Кандидат на выбраковку
Шрифт:
— Конечно, пришлю. Не переживай!
— Пожалуйста, пришли! Не обмани! Мне взять не у кого. А мне тоже скоро домой нужно будет ехать. Я и так за эти два года ни копейки не потратил, — я вдруг обнаружил в своем голосе умоляющие нотки. Видимо, тоже самое заметил и Иван.
— Ну что ты ноешь? — раздраженно поморщился он. — Конечно, верну. Для меня это — копейки. Ты что думаешь, я из-за копеек стану кого-то обманывать?
После его слов я окончательно успокоился. В конце концов, он был мужчина, нефтянник, северянин, глава большой семьи.
Иван уехал. Перед тем как распрощаться, он оставил мне свой домашний адрес. На тот случай, если понадобиться написать ему письмо с напоминанием о долге. «Но, ты не переживай. Писать письмо не придется. Деньги я пришлю без напоминания», — заверил он на прощание.
Happy birthday to you!
По странному совпадению мое переселение в другой мир было назначено и предпринято в день моего рождения.
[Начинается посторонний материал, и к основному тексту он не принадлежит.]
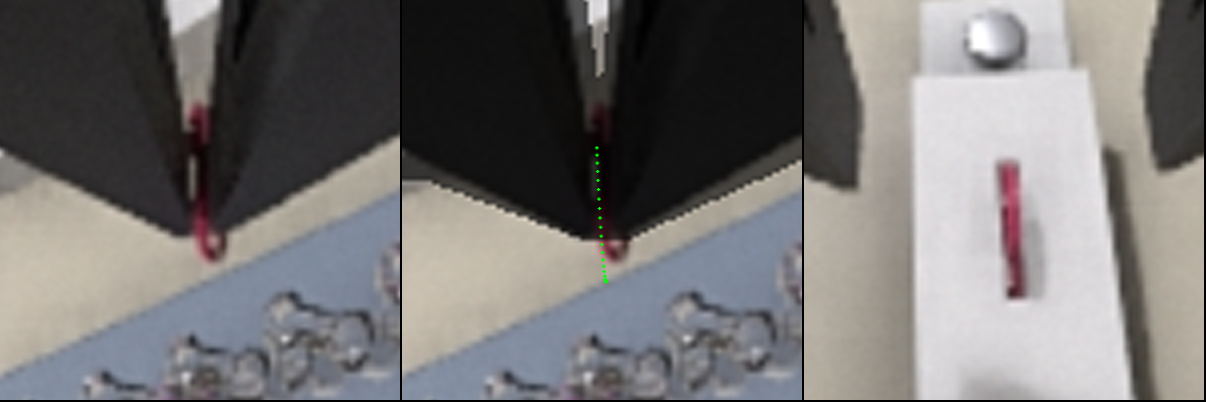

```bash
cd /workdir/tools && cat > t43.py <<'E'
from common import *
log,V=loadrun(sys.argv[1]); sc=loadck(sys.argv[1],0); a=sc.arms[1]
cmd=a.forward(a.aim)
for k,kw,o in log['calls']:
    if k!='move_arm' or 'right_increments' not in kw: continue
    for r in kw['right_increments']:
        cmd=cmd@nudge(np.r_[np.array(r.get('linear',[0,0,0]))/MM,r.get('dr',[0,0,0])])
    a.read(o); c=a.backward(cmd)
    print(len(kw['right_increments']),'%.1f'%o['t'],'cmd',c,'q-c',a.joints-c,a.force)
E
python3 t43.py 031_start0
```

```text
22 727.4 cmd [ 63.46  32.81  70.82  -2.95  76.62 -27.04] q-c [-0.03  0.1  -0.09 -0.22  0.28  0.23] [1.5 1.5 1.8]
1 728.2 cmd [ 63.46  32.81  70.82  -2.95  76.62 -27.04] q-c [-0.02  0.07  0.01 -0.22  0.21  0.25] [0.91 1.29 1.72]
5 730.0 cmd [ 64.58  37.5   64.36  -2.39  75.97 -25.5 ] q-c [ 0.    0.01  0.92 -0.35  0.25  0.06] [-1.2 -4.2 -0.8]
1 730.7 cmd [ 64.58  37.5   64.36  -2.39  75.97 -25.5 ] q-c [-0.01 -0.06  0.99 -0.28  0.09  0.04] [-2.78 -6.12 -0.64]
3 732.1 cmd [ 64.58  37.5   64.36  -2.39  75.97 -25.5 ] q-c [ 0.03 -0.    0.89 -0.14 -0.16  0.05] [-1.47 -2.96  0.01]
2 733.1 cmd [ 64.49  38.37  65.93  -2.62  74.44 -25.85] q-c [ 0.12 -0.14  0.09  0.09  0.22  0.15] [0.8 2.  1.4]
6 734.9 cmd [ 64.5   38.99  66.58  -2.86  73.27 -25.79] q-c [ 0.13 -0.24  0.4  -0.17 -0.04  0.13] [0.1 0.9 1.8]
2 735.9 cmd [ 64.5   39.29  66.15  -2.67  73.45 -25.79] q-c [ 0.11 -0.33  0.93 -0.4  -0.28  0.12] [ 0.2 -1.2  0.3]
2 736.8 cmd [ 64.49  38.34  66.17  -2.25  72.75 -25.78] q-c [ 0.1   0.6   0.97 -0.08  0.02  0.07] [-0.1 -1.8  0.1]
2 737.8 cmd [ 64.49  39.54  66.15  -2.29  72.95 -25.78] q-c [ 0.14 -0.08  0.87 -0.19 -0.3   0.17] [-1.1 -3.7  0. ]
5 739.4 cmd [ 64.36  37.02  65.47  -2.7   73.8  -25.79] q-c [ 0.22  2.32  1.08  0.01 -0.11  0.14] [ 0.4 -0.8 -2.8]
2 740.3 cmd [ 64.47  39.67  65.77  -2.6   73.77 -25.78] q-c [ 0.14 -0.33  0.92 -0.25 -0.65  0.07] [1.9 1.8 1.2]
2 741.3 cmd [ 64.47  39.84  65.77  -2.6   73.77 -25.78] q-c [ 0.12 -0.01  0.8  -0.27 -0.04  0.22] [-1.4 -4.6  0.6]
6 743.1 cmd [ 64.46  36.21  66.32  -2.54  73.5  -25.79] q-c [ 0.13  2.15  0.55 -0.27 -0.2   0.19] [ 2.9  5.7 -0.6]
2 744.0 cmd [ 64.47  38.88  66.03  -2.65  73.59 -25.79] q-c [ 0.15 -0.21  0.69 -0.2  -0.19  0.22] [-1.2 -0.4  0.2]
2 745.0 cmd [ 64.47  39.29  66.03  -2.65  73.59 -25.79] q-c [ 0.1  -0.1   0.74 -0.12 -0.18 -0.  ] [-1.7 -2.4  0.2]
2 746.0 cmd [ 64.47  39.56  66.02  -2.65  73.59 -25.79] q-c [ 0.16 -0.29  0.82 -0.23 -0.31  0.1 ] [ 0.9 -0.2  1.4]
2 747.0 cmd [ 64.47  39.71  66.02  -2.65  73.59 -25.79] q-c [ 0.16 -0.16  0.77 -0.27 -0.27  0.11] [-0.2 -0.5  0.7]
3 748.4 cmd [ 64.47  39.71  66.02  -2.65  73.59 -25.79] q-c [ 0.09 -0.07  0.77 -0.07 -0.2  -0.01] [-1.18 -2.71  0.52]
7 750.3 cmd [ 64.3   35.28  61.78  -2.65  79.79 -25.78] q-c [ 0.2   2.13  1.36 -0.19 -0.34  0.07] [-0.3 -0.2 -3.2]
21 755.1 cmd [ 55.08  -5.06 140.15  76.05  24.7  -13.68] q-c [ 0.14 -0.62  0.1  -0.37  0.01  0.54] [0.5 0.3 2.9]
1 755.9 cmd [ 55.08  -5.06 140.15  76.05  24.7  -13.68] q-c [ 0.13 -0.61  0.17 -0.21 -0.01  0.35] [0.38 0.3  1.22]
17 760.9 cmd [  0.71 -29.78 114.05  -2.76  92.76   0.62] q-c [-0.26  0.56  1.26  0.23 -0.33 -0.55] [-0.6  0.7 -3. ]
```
Мне исполнялось двадцать три и происходило это 23 августа 1988 года. Вместо поздравлений и именинного пирога меня ждала дорога в мой ад.
Август в Астрахани — жаркий месяц. А ехали мы часа два с половиной. Самое ближайшее для меня место «по профилю» оказалось в сельской местности, в Камызякском районе, в поселке Волго-Каспийском. Волго-Каспийский дом-интернат для престарелых и инвалидов. Поездка получилась мучительной, с двумя паромными переправами. Если учесть то, что в том году я перенес две операции и еще не вполне от них оправился, если учесть, что дороги в Астрахани оставляют желать лучшего до сих пор, а тогда это было… Каждый толчок на кочках и ухабах отдавался болью… Если добавить августовскую жару… В общем, поездка была настоящей пыткой.
Доехали мы к полудню. Жаркое солнце прокалило насквозь машину. Все мое белье было мокрым от пота, кожа невыносимо чесалась, от тряски ныл позвоночник, вдобавок разболелась и голова. Медсестра, сопровождавшая меня, пошла искать, кто бы меня принял.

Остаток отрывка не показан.